Bakan Nebati müteahhitleri korumak peşinde. “Müteahhitlerin gerçekten ne kadar zarar ettiklerine yönelik olarak bir çalışma yapıyoruz. Bütçe imkanları içerisinde kim zarar görüyorsa bunlara yönelik olarak elimizden gelen desteği veririz” diyor.
Müteahhitin zararı vatandaşın cebinden ödenecek. Vatandaşın çocuğuna et, kıyma, yağ, süt alıp alamadığı umurunda değil.
Cumhurbaşkanı Tayyip Erdoğan da Çanakkale Köprüsü’nün açılısında taahhüt edilen kadar araç geçmezse müteahhit firmaya aradaki farkın devlet tarafından ödeneceğini açıkladı. Oysa daha önce bu köprüler, yollar, havaalanları için milletin cebinden bir kuruş çıkmayacağını söylüyordu. Çanakkale Köprüsü’nde “aradaki farkı devlet ödeyecek” diyerek milletin cebinden para çıkacağını duyurmuş oldu.
CHP Lideri Kemal Kılıçdaroğlu, milletin cebinden çıkacak parayı, dün grup toplantısında çarpıcı örneklerle anlatırken şunları söyledi:
“Şehir hastaneleri güzel. Kaça mal ettiniz, yükümlülükler nedir bilmiyoruz. Yapım maliyeti 10 milyar 200 milyon lira. Taahhüt edilen para 82 milyar 500 milyon lira. 10 milyara yapıyor 80 milyar ödeyeceğiz. Altına da imza atmışlar, yetkili olarak da Londra mahkemeleri diyorlar. Bir de gidip sigorta yapmışlar. Onların tamamını alacağız. TC devletinde 84 milyon bir avuç kişinin sömürü alanı haline getirilemez. Yavuz Sultan Selim Köprüsü, yapım maliyeti 3 milyar 300 milyon lira, Hazine garantisi 9 milyar lira! Erdoğan'ın baştan dediği neydi? Devletin kesesinden bir kuruş çıkmayacak. Şimdi 9 milyar lira çıkacak! Bunlar sıradan rakamlar değil. Ve bunlar sadece beşli çeteye bırakılacak kadar da küçük rakamlar değil.”

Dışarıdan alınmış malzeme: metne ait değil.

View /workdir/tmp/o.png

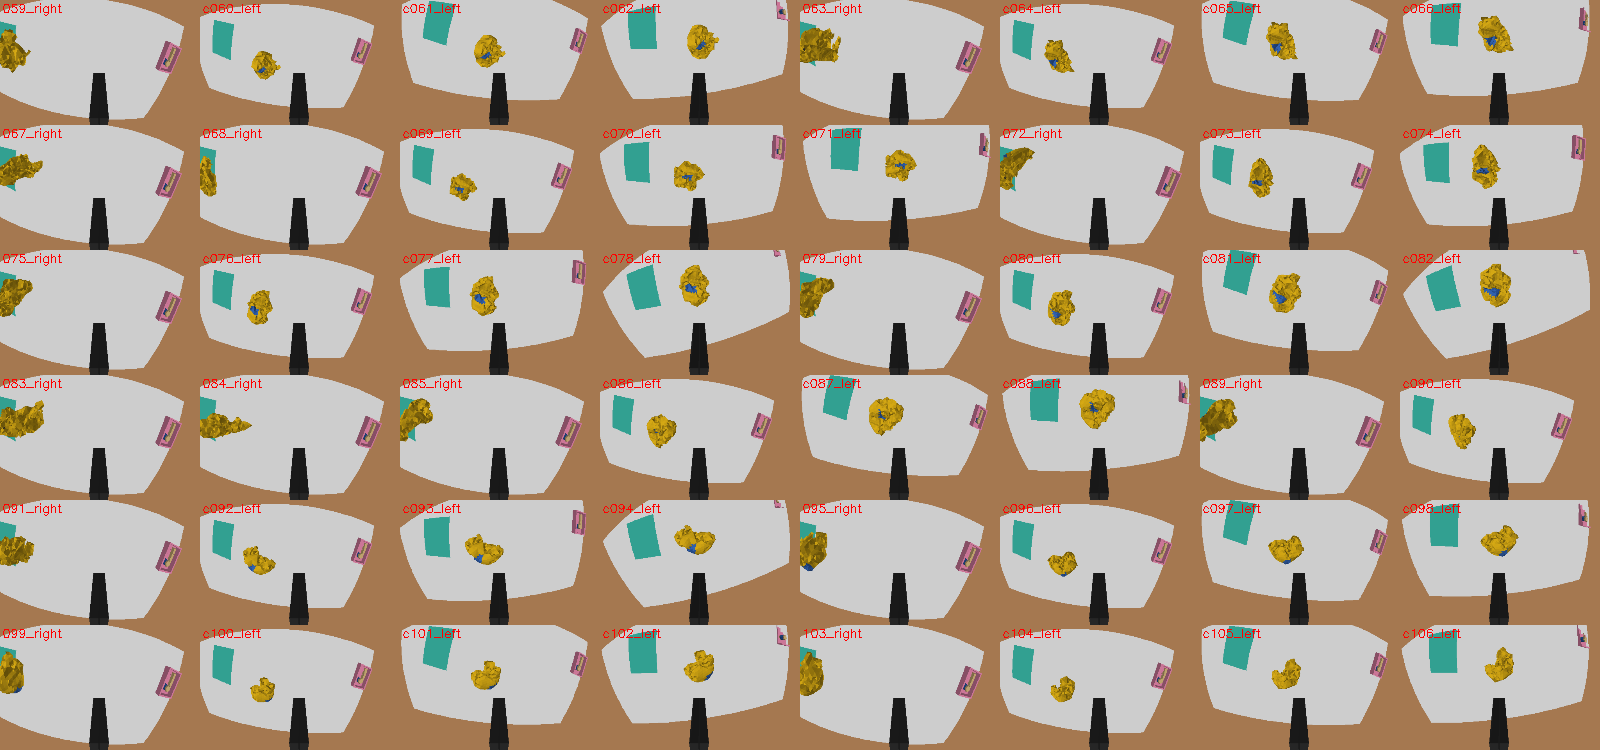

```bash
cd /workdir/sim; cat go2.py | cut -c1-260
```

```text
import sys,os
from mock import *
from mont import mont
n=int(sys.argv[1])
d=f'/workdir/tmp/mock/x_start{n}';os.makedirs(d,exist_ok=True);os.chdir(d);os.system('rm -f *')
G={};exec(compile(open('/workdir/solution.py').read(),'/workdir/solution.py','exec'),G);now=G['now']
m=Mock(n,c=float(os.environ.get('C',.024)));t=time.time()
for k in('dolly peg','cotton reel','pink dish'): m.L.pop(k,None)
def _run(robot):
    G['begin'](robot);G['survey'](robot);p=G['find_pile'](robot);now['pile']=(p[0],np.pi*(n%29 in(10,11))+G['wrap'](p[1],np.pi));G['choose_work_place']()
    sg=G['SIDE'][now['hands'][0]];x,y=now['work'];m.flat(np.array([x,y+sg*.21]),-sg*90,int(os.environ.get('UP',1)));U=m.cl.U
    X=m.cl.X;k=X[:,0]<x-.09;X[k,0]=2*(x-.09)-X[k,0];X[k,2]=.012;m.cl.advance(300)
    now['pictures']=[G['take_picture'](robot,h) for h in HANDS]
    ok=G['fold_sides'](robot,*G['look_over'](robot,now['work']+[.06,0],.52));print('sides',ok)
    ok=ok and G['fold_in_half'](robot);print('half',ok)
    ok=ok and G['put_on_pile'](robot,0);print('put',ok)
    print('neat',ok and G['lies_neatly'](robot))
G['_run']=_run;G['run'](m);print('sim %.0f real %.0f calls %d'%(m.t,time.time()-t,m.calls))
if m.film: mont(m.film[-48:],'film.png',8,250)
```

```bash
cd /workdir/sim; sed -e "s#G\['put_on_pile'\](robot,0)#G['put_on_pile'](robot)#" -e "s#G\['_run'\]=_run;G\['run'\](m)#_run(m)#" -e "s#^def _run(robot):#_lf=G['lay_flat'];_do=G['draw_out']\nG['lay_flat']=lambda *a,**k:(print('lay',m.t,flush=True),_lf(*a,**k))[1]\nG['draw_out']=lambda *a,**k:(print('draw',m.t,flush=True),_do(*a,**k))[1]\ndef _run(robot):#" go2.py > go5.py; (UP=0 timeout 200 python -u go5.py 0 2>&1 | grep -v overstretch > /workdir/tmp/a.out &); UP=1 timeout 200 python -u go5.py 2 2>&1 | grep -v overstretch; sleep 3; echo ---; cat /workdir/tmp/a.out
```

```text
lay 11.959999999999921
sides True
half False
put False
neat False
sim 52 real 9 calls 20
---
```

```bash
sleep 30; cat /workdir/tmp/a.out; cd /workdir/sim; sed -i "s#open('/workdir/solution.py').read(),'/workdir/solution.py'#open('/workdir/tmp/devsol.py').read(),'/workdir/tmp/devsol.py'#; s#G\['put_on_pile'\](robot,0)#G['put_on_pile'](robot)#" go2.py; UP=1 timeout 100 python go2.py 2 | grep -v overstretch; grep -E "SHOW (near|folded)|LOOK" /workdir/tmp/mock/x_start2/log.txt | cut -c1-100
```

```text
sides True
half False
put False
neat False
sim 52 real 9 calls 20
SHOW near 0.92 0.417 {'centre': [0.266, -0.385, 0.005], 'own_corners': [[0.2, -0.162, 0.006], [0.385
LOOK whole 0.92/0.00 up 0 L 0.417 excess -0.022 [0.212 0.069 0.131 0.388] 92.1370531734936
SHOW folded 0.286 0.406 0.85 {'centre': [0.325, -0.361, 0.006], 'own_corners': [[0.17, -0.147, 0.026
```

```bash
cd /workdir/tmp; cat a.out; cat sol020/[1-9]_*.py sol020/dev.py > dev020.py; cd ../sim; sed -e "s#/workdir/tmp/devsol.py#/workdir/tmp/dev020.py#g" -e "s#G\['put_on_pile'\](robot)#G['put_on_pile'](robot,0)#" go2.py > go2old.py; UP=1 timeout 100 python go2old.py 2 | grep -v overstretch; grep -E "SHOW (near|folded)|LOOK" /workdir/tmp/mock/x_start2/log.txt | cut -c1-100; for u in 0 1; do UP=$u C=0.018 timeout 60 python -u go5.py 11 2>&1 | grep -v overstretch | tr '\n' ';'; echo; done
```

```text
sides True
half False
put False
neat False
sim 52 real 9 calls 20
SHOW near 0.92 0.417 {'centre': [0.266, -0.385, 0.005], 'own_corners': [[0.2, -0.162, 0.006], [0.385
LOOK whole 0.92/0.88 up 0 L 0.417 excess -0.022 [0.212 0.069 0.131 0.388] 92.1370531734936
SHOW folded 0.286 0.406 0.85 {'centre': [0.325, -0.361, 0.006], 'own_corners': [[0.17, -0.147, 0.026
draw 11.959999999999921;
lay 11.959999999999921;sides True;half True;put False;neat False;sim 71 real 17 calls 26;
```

Kılıçdaroğlu Kütahya Zafer Havalanı’nı da örnek gösterdi. Bu havaalanı için Ocak ayında garanti edilen yolcu sayısının 109 bin 911 kişi olduğunu, havaalanını kullanan yolcu sayısının ise bin 304 kişi olduğunu açıkladı. Zafer havaalanının 50 milyon euro’ya yapıldığını ancak müteahhit firmayı 2044 yılına kadar 208 milyon euro ödeneceğini de duyurdu.
Yolcu sayısındaki garip hesaba mı, 2044 yılına kadar milyonlarca uero ödeme garantisine mi yanarsınız. Hazine kaynaklarının böyle on yıllar sonraya uzanacak şekilde tahsis edildiği görülmemiştir.
Bu düzenin mutlaka değiştirilmesi gerekir.
Bu da ancak iktidar değişikliği ile mümkündür.